You hear of many people, who cannot afford it, organizing and setting up their own weddings or receptions. Well, my sister was one of them, and I sold her on the idea that we could make our own desserts worthy of any five star bakery. And that was without any decorating experience-- I am sort of hypnotic. I suppose you can judge for yourselves, based on my pictures, whether as first time cupcake floral engineers we did a praise worthy job or not. And yes, I think we did.






The cupcakes themselves were made from box mixes, neither of us having much experience with scratch baking. The icing was Wilton's from the fabric and craft store Jo-Annes.

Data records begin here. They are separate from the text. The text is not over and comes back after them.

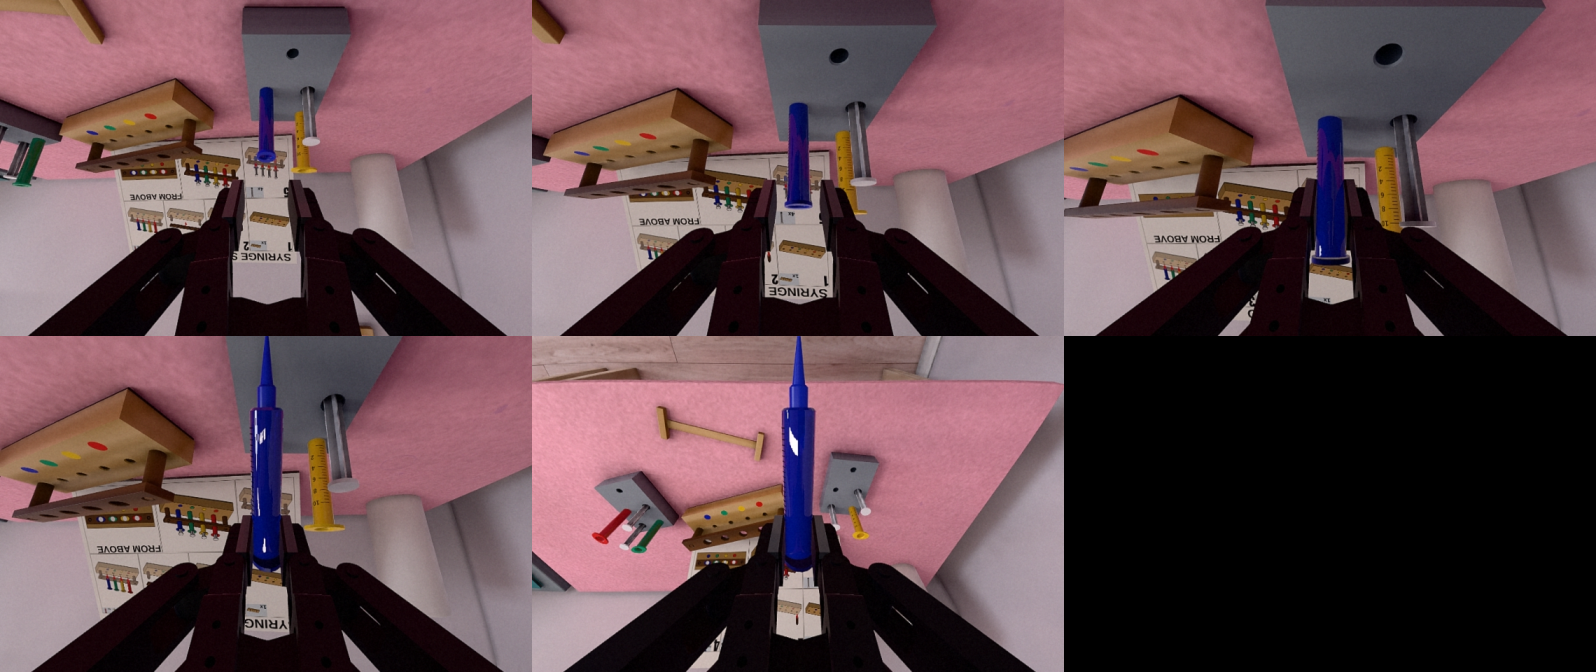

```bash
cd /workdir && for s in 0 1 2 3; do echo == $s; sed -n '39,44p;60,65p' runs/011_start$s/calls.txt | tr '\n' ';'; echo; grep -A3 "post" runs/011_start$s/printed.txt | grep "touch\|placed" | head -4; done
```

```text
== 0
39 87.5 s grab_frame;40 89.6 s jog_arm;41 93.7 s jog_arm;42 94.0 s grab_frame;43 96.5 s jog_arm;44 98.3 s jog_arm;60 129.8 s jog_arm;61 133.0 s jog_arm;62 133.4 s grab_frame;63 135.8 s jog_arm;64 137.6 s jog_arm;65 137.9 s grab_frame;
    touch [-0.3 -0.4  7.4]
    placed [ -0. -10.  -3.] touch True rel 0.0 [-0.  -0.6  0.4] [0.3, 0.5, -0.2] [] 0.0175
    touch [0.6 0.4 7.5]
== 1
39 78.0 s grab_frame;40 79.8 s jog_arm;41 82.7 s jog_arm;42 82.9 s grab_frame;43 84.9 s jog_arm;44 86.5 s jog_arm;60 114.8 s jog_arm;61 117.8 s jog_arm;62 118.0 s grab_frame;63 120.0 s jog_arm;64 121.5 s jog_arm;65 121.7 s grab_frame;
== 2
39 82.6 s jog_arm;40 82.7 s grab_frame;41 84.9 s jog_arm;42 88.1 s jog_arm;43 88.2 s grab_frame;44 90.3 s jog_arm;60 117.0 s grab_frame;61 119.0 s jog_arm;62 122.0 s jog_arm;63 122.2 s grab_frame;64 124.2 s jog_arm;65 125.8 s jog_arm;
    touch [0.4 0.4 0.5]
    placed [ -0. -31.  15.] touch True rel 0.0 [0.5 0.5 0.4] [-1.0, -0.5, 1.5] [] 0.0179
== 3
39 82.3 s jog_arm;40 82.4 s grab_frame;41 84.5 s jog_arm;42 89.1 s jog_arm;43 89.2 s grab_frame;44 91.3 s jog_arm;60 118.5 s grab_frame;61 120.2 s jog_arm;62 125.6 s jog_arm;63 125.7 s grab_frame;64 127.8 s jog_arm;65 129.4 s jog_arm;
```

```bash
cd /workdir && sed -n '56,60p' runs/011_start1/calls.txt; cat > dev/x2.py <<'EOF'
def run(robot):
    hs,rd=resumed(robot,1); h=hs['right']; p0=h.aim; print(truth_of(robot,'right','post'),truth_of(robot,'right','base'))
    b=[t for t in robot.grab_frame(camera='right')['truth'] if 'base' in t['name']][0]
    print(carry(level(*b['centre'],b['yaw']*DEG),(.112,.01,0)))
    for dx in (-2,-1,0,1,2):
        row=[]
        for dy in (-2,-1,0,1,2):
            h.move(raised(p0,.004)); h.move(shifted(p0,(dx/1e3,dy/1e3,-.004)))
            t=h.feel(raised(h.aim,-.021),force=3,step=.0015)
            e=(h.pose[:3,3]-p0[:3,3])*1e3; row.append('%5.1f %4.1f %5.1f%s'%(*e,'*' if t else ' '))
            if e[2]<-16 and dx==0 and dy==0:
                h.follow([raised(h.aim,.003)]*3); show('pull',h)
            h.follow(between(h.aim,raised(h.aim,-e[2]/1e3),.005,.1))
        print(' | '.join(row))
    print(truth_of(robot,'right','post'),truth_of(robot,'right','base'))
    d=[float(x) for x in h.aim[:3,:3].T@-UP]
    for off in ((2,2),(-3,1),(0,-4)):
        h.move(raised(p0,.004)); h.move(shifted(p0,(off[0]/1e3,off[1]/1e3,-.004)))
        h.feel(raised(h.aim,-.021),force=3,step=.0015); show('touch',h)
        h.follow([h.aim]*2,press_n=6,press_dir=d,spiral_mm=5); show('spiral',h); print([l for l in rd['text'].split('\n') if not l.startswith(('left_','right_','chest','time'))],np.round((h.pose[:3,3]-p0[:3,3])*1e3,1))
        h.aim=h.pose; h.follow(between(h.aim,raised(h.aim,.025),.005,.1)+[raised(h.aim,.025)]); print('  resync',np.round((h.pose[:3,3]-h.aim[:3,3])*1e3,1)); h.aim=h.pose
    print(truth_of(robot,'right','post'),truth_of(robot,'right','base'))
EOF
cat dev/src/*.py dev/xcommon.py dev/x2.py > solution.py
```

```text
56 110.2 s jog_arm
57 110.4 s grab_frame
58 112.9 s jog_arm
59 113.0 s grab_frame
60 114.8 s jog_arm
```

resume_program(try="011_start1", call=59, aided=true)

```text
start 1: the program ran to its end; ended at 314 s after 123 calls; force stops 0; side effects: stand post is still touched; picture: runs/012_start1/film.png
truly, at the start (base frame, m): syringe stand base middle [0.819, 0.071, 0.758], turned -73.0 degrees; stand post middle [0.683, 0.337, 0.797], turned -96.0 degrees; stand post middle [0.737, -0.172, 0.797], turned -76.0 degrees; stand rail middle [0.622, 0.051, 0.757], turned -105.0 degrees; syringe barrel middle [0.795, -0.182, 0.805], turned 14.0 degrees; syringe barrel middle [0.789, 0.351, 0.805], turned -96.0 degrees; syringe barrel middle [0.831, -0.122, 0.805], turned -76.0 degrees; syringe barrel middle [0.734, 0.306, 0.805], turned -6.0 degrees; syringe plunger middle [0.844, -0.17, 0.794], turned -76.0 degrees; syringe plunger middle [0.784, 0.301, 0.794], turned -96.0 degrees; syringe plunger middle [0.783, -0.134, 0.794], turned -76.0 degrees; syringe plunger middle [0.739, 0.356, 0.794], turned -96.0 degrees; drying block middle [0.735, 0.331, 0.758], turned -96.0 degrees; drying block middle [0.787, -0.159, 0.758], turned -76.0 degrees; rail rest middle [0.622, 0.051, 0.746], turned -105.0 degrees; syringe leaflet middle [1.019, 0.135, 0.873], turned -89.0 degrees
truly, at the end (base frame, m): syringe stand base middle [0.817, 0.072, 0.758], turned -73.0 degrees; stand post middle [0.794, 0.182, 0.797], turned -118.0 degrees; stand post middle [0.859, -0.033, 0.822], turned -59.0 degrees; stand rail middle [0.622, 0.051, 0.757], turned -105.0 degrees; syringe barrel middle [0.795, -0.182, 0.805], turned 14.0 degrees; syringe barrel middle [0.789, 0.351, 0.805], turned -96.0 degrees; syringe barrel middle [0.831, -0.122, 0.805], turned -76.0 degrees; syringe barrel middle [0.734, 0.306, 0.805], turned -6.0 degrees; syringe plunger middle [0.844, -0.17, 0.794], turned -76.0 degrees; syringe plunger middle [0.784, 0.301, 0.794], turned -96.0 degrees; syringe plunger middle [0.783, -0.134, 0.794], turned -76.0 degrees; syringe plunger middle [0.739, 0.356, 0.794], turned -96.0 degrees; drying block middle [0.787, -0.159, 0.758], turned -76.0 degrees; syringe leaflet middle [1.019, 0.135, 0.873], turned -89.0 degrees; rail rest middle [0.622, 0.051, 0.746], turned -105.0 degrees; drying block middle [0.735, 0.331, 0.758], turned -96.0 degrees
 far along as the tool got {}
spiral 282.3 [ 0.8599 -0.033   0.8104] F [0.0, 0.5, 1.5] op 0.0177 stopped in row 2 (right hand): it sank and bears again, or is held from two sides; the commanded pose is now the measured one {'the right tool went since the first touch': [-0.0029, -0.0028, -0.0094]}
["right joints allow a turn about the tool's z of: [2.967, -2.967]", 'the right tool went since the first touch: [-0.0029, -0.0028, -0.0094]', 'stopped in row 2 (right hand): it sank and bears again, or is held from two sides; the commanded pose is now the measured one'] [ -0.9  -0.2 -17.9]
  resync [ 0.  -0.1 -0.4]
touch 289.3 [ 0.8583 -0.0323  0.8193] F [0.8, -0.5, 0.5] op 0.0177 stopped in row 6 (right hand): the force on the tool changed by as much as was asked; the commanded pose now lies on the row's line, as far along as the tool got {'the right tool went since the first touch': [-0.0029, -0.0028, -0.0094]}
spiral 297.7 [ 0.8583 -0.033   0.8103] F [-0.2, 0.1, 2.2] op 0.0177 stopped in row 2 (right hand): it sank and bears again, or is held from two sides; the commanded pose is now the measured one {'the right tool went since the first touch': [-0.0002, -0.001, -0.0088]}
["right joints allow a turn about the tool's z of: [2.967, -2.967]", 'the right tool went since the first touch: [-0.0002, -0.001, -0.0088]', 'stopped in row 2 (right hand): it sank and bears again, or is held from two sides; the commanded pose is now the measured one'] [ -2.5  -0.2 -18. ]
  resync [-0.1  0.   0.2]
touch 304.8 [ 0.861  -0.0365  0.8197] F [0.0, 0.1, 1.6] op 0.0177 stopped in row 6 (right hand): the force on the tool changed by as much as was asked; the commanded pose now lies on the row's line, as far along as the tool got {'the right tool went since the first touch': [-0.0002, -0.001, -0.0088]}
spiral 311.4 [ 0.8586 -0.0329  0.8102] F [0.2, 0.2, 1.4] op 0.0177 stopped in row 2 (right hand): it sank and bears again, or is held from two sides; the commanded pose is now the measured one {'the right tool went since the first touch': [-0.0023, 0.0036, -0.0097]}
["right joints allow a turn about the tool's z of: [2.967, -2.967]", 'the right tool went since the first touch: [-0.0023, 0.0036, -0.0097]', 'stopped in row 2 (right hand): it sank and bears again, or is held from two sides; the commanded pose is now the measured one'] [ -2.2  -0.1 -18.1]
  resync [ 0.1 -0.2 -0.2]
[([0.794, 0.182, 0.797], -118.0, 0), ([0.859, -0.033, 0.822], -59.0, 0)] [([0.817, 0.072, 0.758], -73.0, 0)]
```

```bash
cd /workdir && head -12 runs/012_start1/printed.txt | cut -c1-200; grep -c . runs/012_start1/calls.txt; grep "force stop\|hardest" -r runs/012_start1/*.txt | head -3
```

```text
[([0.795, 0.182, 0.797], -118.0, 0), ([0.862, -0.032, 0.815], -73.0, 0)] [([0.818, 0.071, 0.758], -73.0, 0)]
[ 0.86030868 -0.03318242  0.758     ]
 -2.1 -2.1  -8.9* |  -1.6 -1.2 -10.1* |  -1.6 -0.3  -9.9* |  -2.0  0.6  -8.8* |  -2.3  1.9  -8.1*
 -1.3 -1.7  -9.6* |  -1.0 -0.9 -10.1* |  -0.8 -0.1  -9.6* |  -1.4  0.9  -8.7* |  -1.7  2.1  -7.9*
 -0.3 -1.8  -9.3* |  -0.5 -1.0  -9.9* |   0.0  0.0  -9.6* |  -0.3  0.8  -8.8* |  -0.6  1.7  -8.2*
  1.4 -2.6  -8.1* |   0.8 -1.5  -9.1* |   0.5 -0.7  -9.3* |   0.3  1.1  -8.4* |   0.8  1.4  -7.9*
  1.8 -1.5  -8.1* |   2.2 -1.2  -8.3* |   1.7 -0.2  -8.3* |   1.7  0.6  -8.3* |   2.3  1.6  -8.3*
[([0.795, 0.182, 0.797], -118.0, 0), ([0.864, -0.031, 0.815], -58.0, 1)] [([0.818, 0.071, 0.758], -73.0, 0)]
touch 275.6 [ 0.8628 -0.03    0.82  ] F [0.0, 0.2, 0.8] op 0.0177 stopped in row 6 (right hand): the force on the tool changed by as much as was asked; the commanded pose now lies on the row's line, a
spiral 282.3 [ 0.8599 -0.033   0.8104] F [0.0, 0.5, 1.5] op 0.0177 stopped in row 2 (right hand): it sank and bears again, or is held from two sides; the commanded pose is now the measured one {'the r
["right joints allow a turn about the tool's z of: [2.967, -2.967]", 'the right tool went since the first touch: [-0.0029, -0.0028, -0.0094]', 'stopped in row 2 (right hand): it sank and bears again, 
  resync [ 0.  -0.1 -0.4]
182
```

Now we discovered that your regular grocery store frosting tubs will not make such flowers, nor will they stay their shape. In order to save our pockets we tried the tubs first. The end results were globs of frosting on our little cupcakes, petals melting into petals and creating yummy gobs. We wanted flowers not yummy gobs. We tried every experimental thing we could in order to make use of our cheaper grocery store tubs of frosting. Adding cornstarch, adding meringue powder, confectioners sugar, even flour. In the end we decided to save our money and buy icing instead of experimenting with vast quantities of grocery store butter cream.





Now to make one thing clear, the people we learned out techniques from, were using homemade butter cream for the flowers. I do not know whether the brands we chose, the outside temperature, humidity, or even us, were responsible for the store tubs not working.


Now you ask, how did we learn to make these flowers? YouTube of course! The vast beautiful video encyclopedia of our time. I originally came upon this crazy amazing thing called a cupcake basket, where flower cupcakes were propped onto sticks and stuck into a foam filled clay pot. Amazing! And not as easy as a video makes it look. In the end, with our time crunch (we made the cupcakes fresh, the day before the reception) we decided to just serve the little 'flowers' as is. Simply search for flower cupcakes, in youtube and study the videos. You can practice on little saucers first, this way you can scoop it up and reuse it. Scooping it off of a cupcake will give you iceing with cupcake crumbs!